Van’da Demokratik Bölgeler Partisi’nin (DBP) yapmak istediği açıklamaya izin vermeyen polis, yürüyüşe geçen kitleye gaz ve tazyikli suyla müdahale etti.
Müdahale sonrası yapılan açıklamada, Kürt ulusal birliğine vurgu yapılarak, hiçbir Kürdün ne siyaseten ne de sosyal meseleler bağlamında artık bir başka Kürdün kanını akıtmaması gerektiği belirtildi.
Van’da DBP’nin “Kürt ulusal birliğine” ilişkin yapacağı açıklama nedeniyle Feqiyê Teyran Parkı sabahın erken saatlerinden itibaren polis tarafından ablukaya alındı. Demokratik Toplum Kongresi (DTK) Eşbaşkanı Bedran Öztürk, DBP Eş Genel Başkanları Saliha Aydeniz ve Keskin Bayındır ile çok sayıda HDP’li milletvekili açıklamanın yapılacağı parka geldi.
Parka girişler engellendi
Polis, heyeti de abluka altına alarak, ara sokakların tümünü kapattı. Polis parkta açıklama yapılmasına izin vermedi. Parka girişlerine engel olunan yüzlerce kişi ara sokaklarda toplandı.
Kitle yürüyüşe geçti
Uzun bir süre devam eden bekleyişin ardından kitle ile polisler arasında yer yer gerginlik yaşandı. Parkta açıklamaya izin verilmemesi ve yapılan görüşmelerden sonuç alınmaması üzerine HDP’liler, yüzlerce kişiyle partinin İpekyolu İlçe Örgütü binasına doğru yürüyüşe geçti.
Gaz bombası ve tazyikli suyla müdahale
Sloganlar eşliğinde yürüyen kitleye, polis Beşyol’da gaz bombası ve tazyikli suyla müdahale etti. Sloganlarla karşılık veren kitle bir süre sonra parti binası önüne geçti. Müdahaleye rağmen kitle parti binası önünde bir araya gelerek açıklama yaptı. Ortak metnin Kürtçesini DTK Eşbaşkanı Bedran Öztürk, Türkçesini ise DBP Eş Genel Başkanı Saliha Aydeniz okudu.
‘Hiçbir Kürdün bir başka Kürdün kanını akıtmaması gerekiyor’
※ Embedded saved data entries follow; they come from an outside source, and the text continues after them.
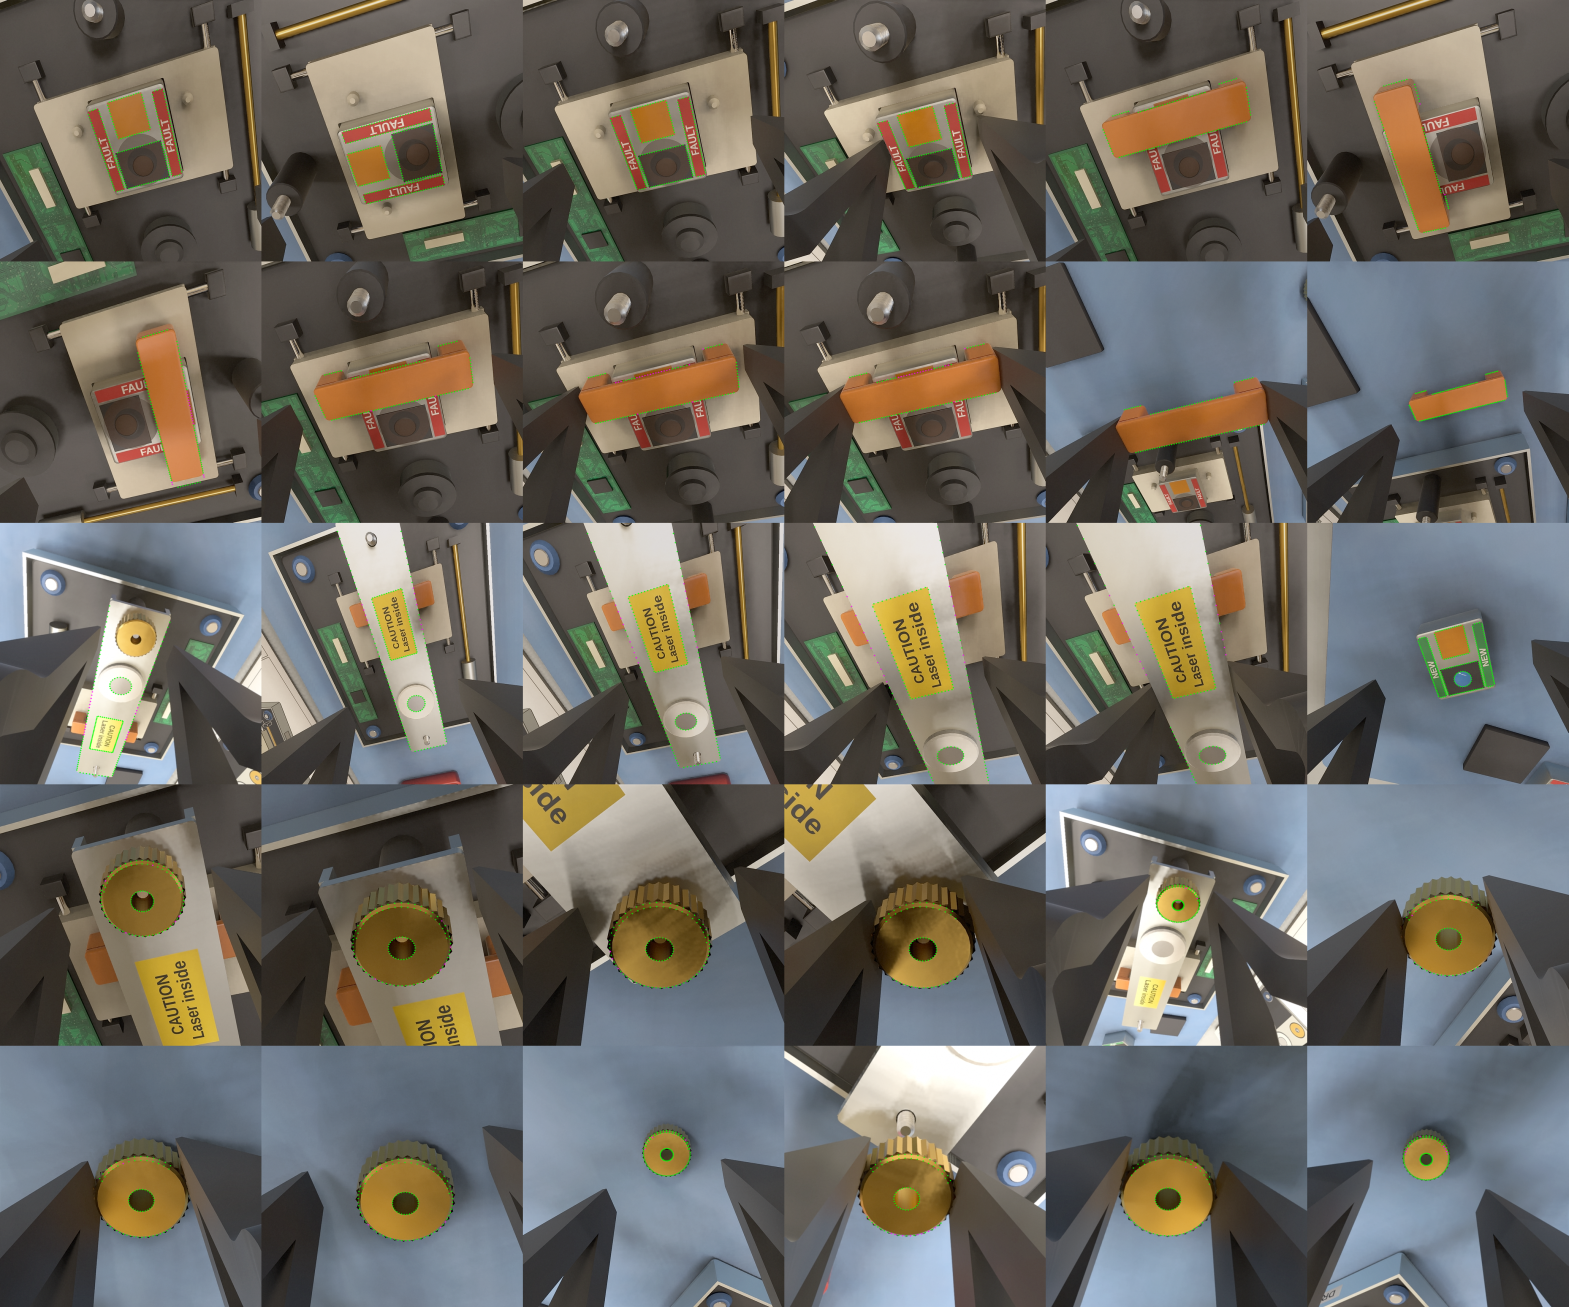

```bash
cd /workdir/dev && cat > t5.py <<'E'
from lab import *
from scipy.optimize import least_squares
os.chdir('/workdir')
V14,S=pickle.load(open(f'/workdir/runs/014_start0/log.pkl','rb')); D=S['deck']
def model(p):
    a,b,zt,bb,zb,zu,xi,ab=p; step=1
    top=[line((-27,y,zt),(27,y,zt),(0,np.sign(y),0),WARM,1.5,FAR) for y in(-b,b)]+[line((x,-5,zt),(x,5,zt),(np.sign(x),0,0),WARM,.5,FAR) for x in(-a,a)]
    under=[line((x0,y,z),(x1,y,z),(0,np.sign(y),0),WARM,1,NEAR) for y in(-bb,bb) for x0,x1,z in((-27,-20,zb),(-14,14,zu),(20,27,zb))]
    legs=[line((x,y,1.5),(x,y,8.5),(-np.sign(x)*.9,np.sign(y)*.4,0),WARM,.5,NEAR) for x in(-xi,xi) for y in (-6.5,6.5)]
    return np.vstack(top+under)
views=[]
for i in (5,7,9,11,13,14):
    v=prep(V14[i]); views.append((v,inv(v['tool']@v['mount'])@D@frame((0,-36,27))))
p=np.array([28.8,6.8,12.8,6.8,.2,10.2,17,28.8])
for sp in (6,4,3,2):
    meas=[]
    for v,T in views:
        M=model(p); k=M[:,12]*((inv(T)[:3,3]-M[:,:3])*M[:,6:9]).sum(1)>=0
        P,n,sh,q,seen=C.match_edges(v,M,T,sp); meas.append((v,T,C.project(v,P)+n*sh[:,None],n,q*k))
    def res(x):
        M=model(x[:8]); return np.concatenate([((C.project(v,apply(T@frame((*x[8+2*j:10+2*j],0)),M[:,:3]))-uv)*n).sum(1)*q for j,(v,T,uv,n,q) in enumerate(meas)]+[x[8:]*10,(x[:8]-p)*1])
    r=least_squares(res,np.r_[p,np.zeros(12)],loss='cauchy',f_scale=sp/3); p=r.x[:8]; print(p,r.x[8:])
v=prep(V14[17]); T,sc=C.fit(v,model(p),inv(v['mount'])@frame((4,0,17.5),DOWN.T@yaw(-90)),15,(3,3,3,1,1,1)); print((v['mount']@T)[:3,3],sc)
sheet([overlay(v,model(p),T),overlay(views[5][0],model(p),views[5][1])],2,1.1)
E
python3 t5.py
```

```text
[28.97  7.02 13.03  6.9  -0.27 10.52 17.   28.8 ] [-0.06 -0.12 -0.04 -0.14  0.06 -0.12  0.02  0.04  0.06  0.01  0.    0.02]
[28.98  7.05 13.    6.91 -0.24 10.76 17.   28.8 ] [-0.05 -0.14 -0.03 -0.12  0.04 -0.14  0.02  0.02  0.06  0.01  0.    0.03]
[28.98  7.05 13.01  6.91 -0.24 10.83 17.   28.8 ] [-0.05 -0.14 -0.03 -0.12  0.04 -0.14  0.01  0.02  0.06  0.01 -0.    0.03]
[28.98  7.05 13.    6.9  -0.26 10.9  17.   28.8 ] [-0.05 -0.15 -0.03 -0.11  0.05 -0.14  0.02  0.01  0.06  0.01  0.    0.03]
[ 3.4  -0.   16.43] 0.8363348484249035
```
Hiçbir Kürdün ne siyaseten ne de sosyal meseleler bağlamında artık bir başka Kürdün kanını akıtmaması gerektiğinin belirtildiği açıklamada, şu ifadeler yer aldı:
“Hiçbir Kürt bir başka Kürde kötülük yapmamalı, bölgesel ve hegemon devletlerin çıkarları için hiçbir Kürt gücü diğer bir Kürt gücünü hedef almamalıdır. Kazanmak, başarmak ve haklı olmak istiyorsak, başka halklarla kardeş olmak istiyorsak, başka güçlerle diplomatik ilişki kurmak istiyorsak öncelikle bunu kendi içimizde başarmak ve başlatmak zorundayız.”
‘Kürtlere düşmanlık edenlerin artık kaybettiği görülmek zorunda’
Kürtlere düşmanlık edenlerin de artık kaybettiğini tüm Türkiye halkları ve dünyanın görmek zorunda olduğunun ifade edildiği açıklamada, şu çağrı yer aldı:
“Biz de buradan seslenmek istiyoruz. Sayın Demirtaş başta olmak üzere rehin alınan tüm siyasi tutsakları derhal serbest bırakın. Kurumlarımız üzerinde yürüttüğünüz hukuksuz uygulamalardan vazgeçin. AİHM kararını uygulayın ve siyasi zeminde sadece siyaseten Kürtlerle rekabet etmeyi deneyin. Bunun dışındaki tüm yöntemler bizim için gayri meşrudur. Bu bağlamda tüm demokratik çevreleri bu kararın uygulanması için duyarlı olmaya çağırıyoruz.”